Mizuho cautious on issuance after topping nomura

By Bloomberg
Mizuho Financial Group Inc., set to become the biggest underwriter of Japanese corporate bonds in 2014, is cautious on the outlook for next year as yields approaching zero percent put off investors.
Mizuho overtook Nomura Holdings Inc. earlier this month, managing 22.5 percent of 7.32 trillion yen ($61 billion) in sales excluding self-led issues, according to data compiled by Bloomberg. Deals decreased 3.3 percent from a year earlier. Billionaire Masayoshi Son’s SoftBank Corp. issued 1.1 trillion yen in notes to individuals this year to help fund acquisitions, accounting for 13 percent of total offerings.
The Bank of Japan’s increased bond buying since October has pushed average corporate yields to a record low 0.27 percent and four-year sovereign debt yields below zero, forcing top-rated issuers to offer extra premiums. Company notes are at risk of falling again next year if investors and sellers aren’t capable of finding mutually-acceptable terms, according to Mizuho.
“While it is going to be much more difficult than before under these very low interest rates, finding exactly the point that is satisfactory to both investors and issuers is going to be important,” Satoru Yamaguchi, a senior executive at Mizuho Securities Co., a unit of Japan’s third-largest bank, said in an interview. “With interest rates falling so far, we’ve hit a point in Japan where it is like ‘where do we go from here?’”
Japan’s 10-year sovereign yield dropped to a record 0.31 percent yesterday.
Top Underwriters
Mitsubishi UFJ Morgan Stanley Securities Co., a joint- venture of Morgan Stanley and Mitsubishi UFJ Financial Group Inc., Japan’s biggest bank, ranked third at 18.8 percent of deals, while Daiwa Securities Group Inc. was fourth at 16.7 percent.
Nomura, which underwrote 21.7 percent of this year’s total, was the leader from 2011 to 2013, according to data compiled by Bloomberg. Mizuho’s lead over Nomura is even greater when group company note offerings are included. Mizuho Financial, the holding company, and Mizuho Bank Ltd., the largest banking unit, sold 520 billion yen in debt this year, second only to SoftBank in terms of issuances.
Four-year Japanese government bond yields were at minus 0.01 percent yesterday, and yields as long as seven years were less than 0.1 percent. With the BOJ offering deposit-taking institutions an interest rate of 0.1 percent on excess funds placed with it, that level has become a floor for pricing regardless of previous credit spread levels. No corporate bond issuer has offered less than that this year.
Compensating Investors
Companies with high debt scores such as Sekisui House Ltd., graded AA by Japan Credit Rating Agency Ltd., and Nissan Motor Co.’s auto credit subsidiary both sold three-year bonds at 0.11 percent last month. The two, which have offered yield premiums of less than 10 basis points in previous sales, are in effect compensating investors for disappearing base interest rates by offering higher spreads than that.
“Higher-rated issuers such as government agencies and municipalities are being forced to price bonds regardless of spreads,” said Masanori Azuma, the head of the debt capital markets department in Tokyo at Nomura Securities Co., Japan’s biggest brokerage.“Sales that should really be discussed in terms of spreads are now being restricted by absolute yield levels when priced because of the effects of monetary policy.”
The city of Kobe, rated AA by Japan’s Rating & Investment Information Inc., sold five-year notes on Dec. 11 at 0.101 percent, showing that investors are chasing even 1/10 of a basis point more than the BOJ’s deposit rate for lenders.
Longer Maturities
If the bond market moves too far to pricing terms favorable to issuers, investors won’t buy, and if investors demand too much, issuers will turn to bank loans, according to Mizuho’s Yamaguchi.
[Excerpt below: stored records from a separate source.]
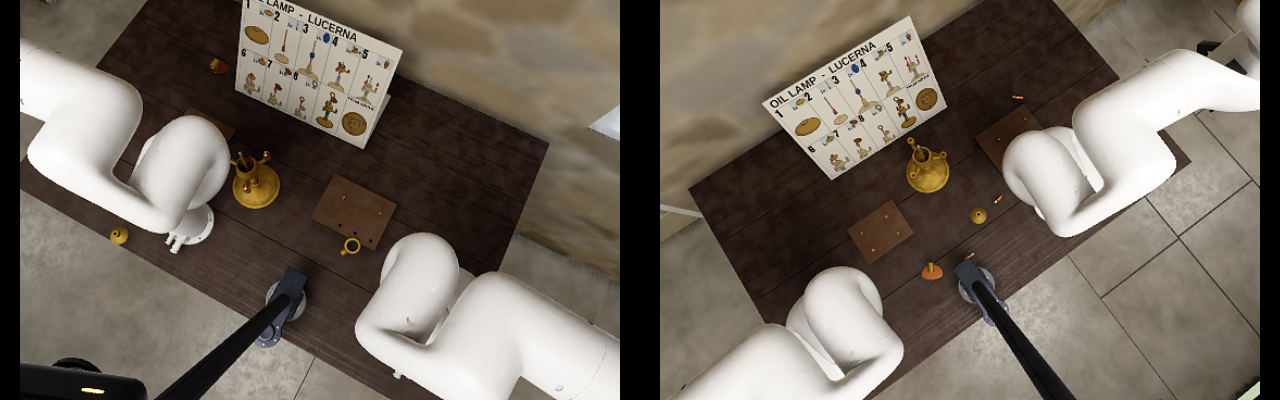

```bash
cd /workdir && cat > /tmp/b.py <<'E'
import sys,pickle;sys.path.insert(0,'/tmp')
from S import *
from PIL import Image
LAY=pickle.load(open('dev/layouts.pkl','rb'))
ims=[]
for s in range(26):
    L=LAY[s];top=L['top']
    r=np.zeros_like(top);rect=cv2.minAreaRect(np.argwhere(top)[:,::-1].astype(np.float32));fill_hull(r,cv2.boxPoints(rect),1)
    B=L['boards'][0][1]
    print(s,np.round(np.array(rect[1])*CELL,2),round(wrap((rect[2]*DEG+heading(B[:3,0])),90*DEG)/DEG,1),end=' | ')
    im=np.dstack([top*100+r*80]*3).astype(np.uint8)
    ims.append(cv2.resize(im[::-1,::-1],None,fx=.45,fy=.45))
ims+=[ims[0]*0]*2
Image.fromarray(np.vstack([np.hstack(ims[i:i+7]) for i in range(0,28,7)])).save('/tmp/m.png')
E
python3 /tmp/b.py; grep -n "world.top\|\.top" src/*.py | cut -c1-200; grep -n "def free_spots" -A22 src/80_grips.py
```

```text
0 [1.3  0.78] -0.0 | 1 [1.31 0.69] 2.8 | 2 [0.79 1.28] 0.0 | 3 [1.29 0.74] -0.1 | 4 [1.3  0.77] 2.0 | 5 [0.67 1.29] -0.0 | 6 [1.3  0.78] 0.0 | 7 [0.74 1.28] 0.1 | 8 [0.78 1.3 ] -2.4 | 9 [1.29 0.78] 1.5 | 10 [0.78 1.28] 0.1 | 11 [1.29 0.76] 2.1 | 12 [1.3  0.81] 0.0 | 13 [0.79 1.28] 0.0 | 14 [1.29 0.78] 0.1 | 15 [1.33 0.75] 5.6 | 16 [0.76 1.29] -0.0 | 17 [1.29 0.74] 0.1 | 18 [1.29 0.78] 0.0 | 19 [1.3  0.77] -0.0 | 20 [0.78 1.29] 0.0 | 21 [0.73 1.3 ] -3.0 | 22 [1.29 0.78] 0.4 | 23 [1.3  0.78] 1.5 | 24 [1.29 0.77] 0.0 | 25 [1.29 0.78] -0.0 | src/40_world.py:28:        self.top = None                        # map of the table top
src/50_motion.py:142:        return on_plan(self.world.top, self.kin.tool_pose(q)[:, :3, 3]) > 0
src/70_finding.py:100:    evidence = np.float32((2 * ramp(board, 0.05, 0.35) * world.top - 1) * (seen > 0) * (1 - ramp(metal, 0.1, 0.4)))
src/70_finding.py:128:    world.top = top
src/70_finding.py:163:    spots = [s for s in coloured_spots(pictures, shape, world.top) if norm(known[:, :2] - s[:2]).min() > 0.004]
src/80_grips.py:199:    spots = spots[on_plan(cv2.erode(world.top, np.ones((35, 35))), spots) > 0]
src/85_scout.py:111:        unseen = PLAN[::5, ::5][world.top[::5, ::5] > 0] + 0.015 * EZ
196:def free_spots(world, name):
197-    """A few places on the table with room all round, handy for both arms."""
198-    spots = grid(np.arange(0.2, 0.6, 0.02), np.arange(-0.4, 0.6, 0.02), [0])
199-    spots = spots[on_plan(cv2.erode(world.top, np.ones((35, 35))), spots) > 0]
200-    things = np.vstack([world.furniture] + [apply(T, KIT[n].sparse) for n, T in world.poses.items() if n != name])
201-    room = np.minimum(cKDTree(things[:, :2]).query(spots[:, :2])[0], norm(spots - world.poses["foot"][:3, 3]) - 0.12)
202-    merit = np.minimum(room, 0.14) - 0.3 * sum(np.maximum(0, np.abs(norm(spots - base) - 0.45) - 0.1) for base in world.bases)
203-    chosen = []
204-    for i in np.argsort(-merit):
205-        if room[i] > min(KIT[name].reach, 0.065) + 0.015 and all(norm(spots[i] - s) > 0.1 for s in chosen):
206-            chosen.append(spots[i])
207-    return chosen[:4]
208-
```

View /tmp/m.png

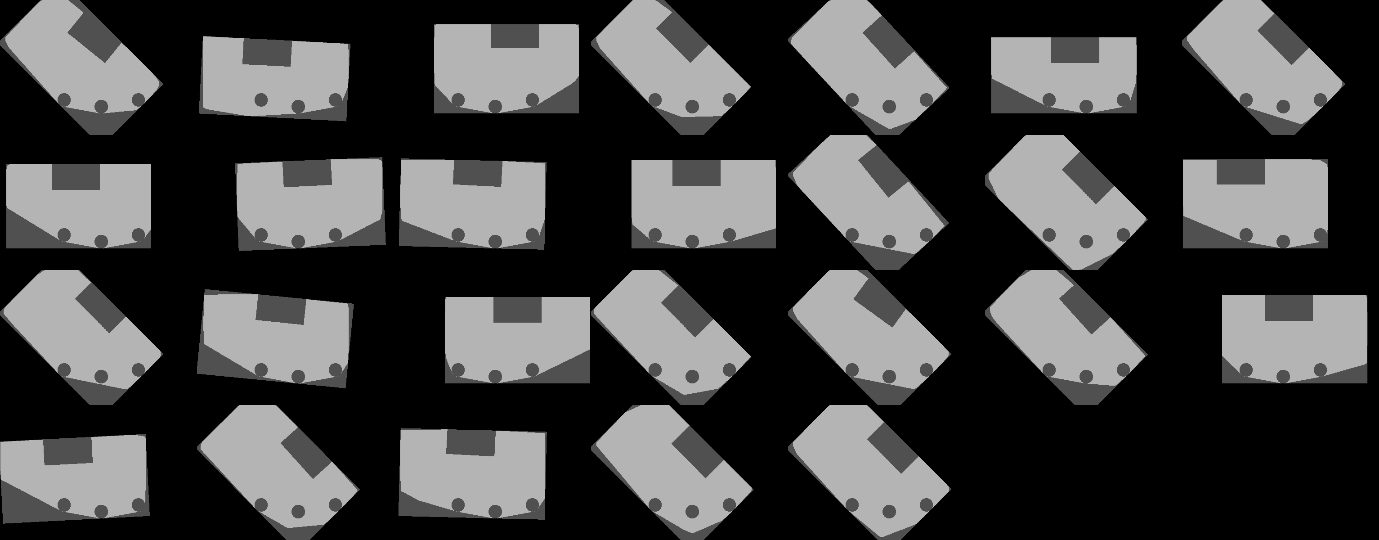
Issuers are likely to sell more 10-year notes as they still give positive yields, with better-rated borrowers offering debt as long as 20 years, he said.
Companies aren’t taking on unneeded debt even at current levels and have plentiful cash, according to Nomura’s Azuma. That will probably cap sales next year, he said.
“With the exception of government bonds, we’re not likely to see much of an increase in sales next year,” said Mizuho’s Yamaguchi.